LOUISVILLE, Ky. (WDRB) – The construction firm that built the KFC Yum! Center failed to follow Kentucky procurement law when it awarded an excavation contract on the project nearly a decade ago, a judge has ruled in a civil lawsuit.

Franklin Circuit Judge Phillip J. Shepherd determined that M.A. Mortenson Co. likely told one of two companies vying for a subcontract to change its bid to create the “misleading appearance” of a cheaper proposal.

Minnesota-based Mortenson then recommended that arena officials choose the company – Veit, also a Minnesota firm – over Louisville’s RAM Engineering & Construction, even though that decision ultimately led to higher costs to the arena project, Shepherd wrote.

He concluded that RAM was the lowest bidder “under every scenario.”

“In reality, accepting the Veit proposal resulted in substantial additional cost to the project, and the cost of the change order for Veit to perform this work could have been avoided if the RAM bid had been accepted,” Shepherd said in his June 30 ruling.

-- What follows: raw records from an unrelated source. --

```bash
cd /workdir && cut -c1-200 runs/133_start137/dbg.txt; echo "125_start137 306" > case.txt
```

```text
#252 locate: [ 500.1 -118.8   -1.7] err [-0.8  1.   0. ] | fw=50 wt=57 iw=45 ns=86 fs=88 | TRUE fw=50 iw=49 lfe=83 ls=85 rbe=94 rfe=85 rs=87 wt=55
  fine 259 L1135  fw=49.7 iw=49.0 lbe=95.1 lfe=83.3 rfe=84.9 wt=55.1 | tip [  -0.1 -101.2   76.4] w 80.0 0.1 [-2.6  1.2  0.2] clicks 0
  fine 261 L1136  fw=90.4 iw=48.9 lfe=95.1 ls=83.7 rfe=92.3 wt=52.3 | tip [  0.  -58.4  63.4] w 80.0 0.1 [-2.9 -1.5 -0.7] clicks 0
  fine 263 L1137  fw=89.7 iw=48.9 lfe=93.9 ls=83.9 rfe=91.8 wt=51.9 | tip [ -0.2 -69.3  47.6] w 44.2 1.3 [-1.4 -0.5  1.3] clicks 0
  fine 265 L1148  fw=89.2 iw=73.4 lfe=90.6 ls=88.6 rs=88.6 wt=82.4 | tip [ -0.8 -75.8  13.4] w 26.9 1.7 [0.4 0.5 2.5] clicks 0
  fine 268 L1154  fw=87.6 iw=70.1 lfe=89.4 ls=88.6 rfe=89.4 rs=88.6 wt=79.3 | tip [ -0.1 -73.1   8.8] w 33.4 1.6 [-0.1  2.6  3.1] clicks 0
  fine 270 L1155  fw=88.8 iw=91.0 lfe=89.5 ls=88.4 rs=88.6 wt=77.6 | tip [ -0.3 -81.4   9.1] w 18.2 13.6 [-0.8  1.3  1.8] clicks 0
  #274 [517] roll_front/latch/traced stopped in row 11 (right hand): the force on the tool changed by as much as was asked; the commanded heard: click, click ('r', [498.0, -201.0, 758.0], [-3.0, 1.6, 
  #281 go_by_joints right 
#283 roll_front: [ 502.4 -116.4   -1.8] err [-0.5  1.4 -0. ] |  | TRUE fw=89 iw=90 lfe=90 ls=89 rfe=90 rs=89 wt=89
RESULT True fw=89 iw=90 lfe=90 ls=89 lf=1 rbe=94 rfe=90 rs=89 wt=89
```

He has sent the case to mediation, where the sides would determine any damages. Typically, a case would head to trial if mediation fails.

RAM sued Mortenson and arena and state officials in 2008. Shepherd’s order sheds new light on how Mortenson apparently chose not to inform the arena authority about the differences in how it negotiated with Veit and RAM.

According to Shepherd's ruling, Mortenson officials did not tell the Louisville Arena Authority or its former chairman, Jim Host, that they had allowed Veit to submit a 1 percent discount to its bid without giving RAM the same opportunity.  

The discount lowered Veit’s bid to $4.48 million, or about $16,240 less than RAM’s proposal, but Veit did not include the cost of an earth-retention system that was required for the project, court documents show.

An internal email from a Mortenson executive referred to the discount as “the icing on the cake,” court documents show.   

“It appears to the Court that Veit’s cake was being baked to the specifications of Mortenson in order to ensure that its numbers would appear to be slightly lower than the final proposal of RAM which Mortenson already had in hand,” Shepherd wrote.

A Mortenson spokesman did not respond to a request for comment left Monday morning.

Bruce Stigger, an attorney for RAM, declined to comment.

The Finance and Administration Cabinet, one of the defendants in the lawsuit, is reviewing the ruling and considering its options, spokeswoman Pamela Trautner said.

At its meeting Monday morning, the Louisville Arena Authority held a closed executive session to discuss litigation. While arena officials did not disclose the contents of the session, the authority’s only active lawsuit is the RAM case.

Reached Monday afternoon, chairman Scott C. Cox said the arena board is still analyzing Shepherd’s opinion, “but we are pleased that he did not find that the arena authority had done anything inappropriate.”

Arena officials selected Mortenson to be its “construction manager-at-risk,” a method in which the company ensured the project’s maximum price and took responsibility for any cost overruns. It was a fairly new type of construction oversight allowed in Kentucky when the arena was being planned.

At the time, the arena board and the Finance Cabinet believed that only the Mortenson contract needed to be competitively bid. Mortenson then negotiated the other, smaller subcontracts.

But Shepherd ruled that the Finance Cabinet erred when it determined that competitive sealed bidding didn’t apply to the contracts sought by RAM and Veit on the arena project because the maximum price had yet to be set.

Even so, he ruled that Mortenson violated the state’s procurement code, which requires “good faith, fair dealing and the use of commercially reasonable practices.”